I'm deficient in some understanding about eigenvectors/values and diagonalisation and singular values. I came to a result with the following matrix
$$ A = \begin{bmatrix} 2 & 4 \\ -4 & 2 \\ \end{bmatrix} $$

To find the singlur values I find the roots of the characteristic equation.
$det(\lambda I-A^TA)=0$
This comes to
$$ \begin{vmatrix} \lambda -20 & 0 \\ 0 & \lambda - 20 \\ \end{vmatrix} = 0 $$

Which actually gives $\lambda_{1} = 20$ and $\lambda_{2}=20$.
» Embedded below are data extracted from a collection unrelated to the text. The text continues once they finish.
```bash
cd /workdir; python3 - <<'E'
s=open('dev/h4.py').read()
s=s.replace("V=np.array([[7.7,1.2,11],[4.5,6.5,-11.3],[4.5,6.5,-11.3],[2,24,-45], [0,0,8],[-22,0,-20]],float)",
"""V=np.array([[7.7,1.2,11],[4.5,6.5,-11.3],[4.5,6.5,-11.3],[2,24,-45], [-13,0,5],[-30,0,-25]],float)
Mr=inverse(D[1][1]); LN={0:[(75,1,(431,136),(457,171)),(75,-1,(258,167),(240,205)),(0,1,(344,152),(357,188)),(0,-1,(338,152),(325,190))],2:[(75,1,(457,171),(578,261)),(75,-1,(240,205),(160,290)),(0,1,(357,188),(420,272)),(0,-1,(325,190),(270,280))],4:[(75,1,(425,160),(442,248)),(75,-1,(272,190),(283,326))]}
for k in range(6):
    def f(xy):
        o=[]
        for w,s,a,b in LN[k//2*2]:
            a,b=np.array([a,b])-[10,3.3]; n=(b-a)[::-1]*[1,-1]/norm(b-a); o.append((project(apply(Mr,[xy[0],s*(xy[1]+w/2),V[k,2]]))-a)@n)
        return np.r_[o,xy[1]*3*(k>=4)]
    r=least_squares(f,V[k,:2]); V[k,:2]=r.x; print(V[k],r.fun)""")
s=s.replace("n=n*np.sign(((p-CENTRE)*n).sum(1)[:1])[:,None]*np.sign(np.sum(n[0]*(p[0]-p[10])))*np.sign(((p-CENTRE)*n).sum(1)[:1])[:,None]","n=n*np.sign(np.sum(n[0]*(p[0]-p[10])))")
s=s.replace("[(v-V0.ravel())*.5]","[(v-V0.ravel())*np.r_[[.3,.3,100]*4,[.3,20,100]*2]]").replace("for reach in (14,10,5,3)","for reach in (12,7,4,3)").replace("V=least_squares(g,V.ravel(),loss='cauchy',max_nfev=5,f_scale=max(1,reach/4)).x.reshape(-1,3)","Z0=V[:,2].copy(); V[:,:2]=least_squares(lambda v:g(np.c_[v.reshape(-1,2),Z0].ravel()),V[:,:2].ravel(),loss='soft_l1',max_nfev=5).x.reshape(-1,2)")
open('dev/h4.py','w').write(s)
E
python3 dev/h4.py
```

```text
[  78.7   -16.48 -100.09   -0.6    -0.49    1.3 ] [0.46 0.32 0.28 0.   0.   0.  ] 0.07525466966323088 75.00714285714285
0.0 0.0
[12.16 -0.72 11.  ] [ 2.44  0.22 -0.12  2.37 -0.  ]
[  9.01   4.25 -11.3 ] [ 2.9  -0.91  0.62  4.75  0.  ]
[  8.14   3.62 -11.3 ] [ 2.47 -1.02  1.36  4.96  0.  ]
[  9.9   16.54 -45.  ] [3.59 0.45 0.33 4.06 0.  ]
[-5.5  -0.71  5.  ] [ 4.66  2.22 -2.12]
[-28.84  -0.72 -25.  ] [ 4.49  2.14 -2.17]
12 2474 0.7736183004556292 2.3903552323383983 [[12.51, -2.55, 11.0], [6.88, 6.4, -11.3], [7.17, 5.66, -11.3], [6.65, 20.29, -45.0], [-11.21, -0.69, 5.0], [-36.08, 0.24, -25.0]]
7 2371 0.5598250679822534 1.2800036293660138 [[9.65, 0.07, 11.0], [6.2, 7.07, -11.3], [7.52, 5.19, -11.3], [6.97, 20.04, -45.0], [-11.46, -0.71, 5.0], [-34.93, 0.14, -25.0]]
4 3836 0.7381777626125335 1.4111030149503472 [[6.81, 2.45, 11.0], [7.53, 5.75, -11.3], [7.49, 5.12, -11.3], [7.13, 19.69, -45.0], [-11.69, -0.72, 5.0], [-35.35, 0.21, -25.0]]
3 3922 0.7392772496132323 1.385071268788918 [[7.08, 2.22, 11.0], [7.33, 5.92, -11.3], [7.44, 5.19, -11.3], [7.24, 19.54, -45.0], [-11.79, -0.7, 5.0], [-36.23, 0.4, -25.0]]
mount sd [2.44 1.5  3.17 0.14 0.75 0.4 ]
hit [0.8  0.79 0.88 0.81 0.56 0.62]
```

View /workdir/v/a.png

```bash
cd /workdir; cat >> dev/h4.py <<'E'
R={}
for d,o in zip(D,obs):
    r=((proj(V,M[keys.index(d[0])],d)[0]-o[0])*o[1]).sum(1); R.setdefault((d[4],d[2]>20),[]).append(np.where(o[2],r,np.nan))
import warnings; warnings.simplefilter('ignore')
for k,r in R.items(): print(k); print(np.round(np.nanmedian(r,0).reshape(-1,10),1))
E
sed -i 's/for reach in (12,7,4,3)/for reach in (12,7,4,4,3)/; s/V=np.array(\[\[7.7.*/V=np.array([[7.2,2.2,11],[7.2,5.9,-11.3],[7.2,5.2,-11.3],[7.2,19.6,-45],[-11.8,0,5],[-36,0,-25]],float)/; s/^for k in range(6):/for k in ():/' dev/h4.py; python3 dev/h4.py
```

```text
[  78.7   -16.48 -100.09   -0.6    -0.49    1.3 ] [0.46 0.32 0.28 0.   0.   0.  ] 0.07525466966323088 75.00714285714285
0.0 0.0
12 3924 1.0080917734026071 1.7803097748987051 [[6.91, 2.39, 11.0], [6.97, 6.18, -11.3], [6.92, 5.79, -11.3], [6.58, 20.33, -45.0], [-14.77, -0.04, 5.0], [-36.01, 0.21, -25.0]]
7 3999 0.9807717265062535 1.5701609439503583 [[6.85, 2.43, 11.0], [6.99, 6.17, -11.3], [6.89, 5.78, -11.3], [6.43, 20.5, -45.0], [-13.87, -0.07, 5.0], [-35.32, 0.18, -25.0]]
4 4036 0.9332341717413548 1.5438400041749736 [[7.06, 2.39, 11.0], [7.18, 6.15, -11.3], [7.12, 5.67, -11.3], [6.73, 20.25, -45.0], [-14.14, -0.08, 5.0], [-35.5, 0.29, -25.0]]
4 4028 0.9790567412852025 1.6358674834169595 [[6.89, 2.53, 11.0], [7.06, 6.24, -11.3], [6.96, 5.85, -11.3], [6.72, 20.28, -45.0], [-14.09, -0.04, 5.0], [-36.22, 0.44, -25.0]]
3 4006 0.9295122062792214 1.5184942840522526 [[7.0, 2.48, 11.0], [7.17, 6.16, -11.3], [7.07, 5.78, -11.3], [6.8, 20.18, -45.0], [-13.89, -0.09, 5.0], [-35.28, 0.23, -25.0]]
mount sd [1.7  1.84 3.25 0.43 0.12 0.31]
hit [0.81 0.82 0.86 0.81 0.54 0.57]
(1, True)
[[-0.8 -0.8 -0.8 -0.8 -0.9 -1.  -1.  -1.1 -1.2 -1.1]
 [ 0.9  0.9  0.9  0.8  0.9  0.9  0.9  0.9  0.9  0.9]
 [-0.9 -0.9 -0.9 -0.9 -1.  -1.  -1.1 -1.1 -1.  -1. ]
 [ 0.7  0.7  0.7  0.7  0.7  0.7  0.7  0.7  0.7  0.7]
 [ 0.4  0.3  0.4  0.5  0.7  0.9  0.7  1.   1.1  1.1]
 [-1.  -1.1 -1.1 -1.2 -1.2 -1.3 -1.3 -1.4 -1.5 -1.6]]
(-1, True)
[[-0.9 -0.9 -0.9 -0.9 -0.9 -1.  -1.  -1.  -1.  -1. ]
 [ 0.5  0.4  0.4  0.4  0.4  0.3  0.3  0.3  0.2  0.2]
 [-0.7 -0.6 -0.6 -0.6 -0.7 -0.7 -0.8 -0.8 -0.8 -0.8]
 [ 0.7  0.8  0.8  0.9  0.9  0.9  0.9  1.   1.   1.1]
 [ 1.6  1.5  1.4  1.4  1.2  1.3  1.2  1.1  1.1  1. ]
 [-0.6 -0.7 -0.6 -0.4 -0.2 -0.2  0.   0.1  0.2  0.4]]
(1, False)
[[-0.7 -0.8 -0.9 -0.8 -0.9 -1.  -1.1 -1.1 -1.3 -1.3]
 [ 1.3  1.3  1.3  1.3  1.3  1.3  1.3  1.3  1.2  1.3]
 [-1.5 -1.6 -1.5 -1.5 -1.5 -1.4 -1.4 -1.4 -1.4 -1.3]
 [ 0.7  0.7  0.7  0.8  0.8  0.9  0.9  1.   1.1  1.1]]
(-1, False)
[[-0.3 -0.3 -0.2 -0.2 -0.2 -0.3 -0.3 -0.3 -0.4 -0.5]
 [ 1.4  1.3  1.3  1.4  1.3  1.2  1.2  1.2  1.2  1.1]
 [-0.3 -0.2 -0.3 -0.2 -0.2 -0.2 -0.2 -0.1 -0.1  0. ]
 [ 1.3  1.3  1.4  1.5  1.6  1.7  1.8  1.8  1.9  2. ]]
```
Now this is where my knowledge is lacking. I don't know why they are called "singular" values. So to me if $\delta_{1} = \sqrt {20}$ and $\delta_2 = \sqrt {20}$. My question is, can this be true? Does singular value mean that each eigenvalue has to be distinct and each singular value has to be distinct? Can we have two singular values the same? Or is "singular" referring to something else?



The term "singular value" has nothing to do with how many of them there are. You are allowed to have repeated singular values. Apparently, "singular value" was simply the way that "eigenvalue" was translated in a particular context, and we've stuck with the terminology ever since.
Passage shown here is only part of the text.